There is also the option of ordering buses without seats and having a wide range of Australian seats installed here.

The heavy duty vinyl flooring is ideal for the spilt drinks the kids shouldn’t be drinking. The extra dark window tinting means that motorists can’t see the kids pulling faces at them – although we assume it’s mainly for keeping the sun out.

The cabin lighting is attractive, with options for night driving. There is lighting to guide passengers up the steps at night, and the front of the bus can be lowered nicely to allow little old ladies to step aboard easily.

Reverse cycle air-conditioning is King Long’s own, with other options available.

The overhead passenger luggage racks are removable, and there is plenty of room in the under-bus bins for everyone’s bags.



As with any vehicle, what matters most is problem-free operation years down the track, and in Australia buses have to satisfy the regulators they will hold up structurally for at least 20 years.

To that end King Long carries out FEA (Finite Element Analysis) testing.

The 6120 is a semi-monocoque build, which means the mild steel King Long chassis and frame are integrated. After the steel side panels and bin doors are added the whole bus is subject to an electrophoresis coating.
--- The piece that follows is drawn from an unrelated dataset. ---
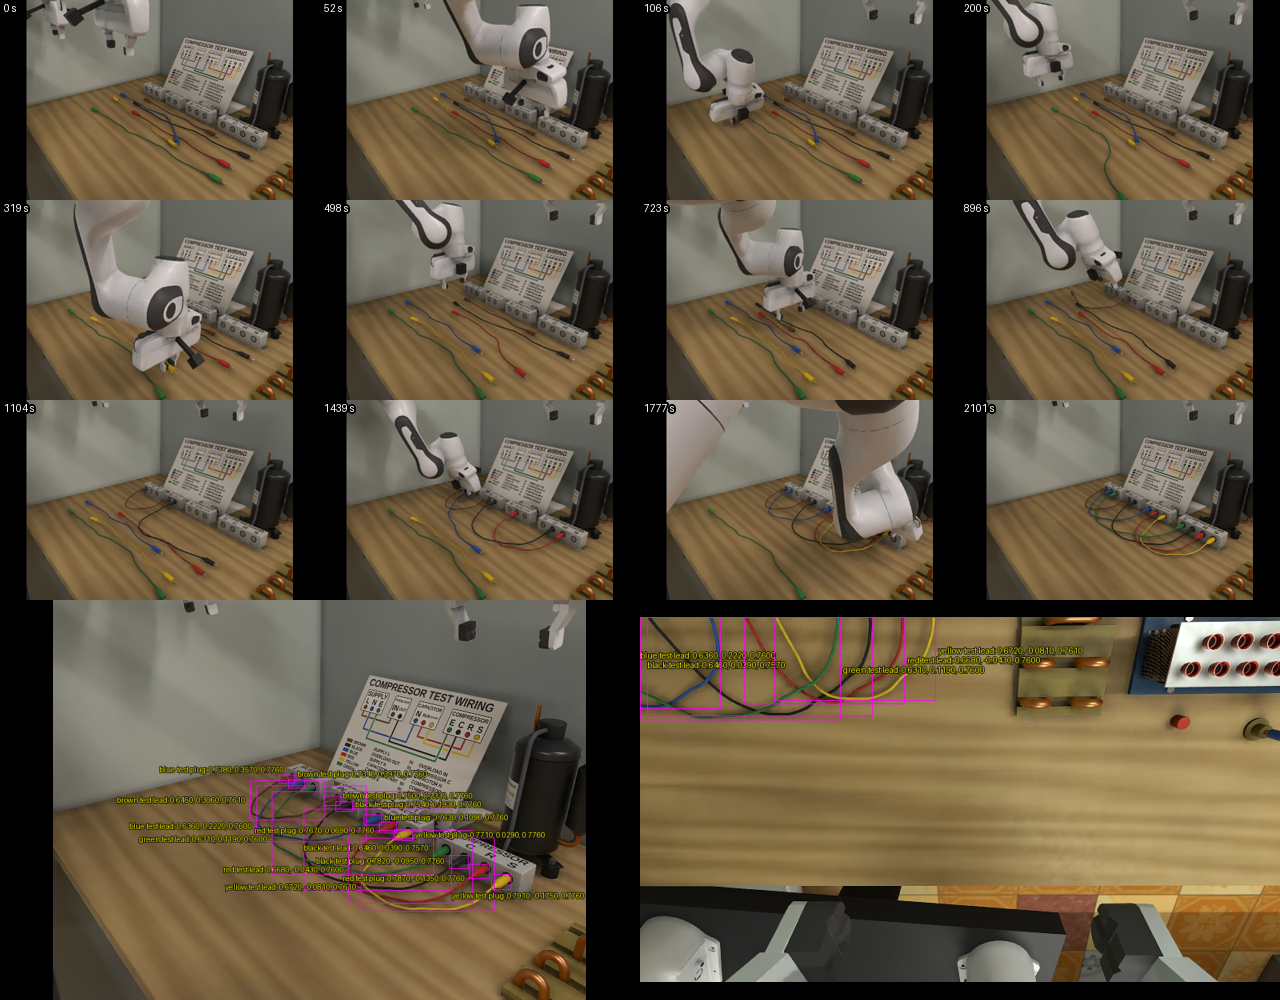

The front, rear and roof are fibreglass and are put on later.

That basically means it’s submerged in a paint dip with opposing electronic current running through it, to ensure the paint gets into every nook and cranny, before being baked in a giant oven.

The 6120 coach is very similar to, but less expensive than, the 6126 school/charter model, which is also a 57-seater.

One of the major reasons the 6126 is dearer is that it’s built on a choice of big-name chassis – Mercedes-Benz, MAN, IVECO or Hino.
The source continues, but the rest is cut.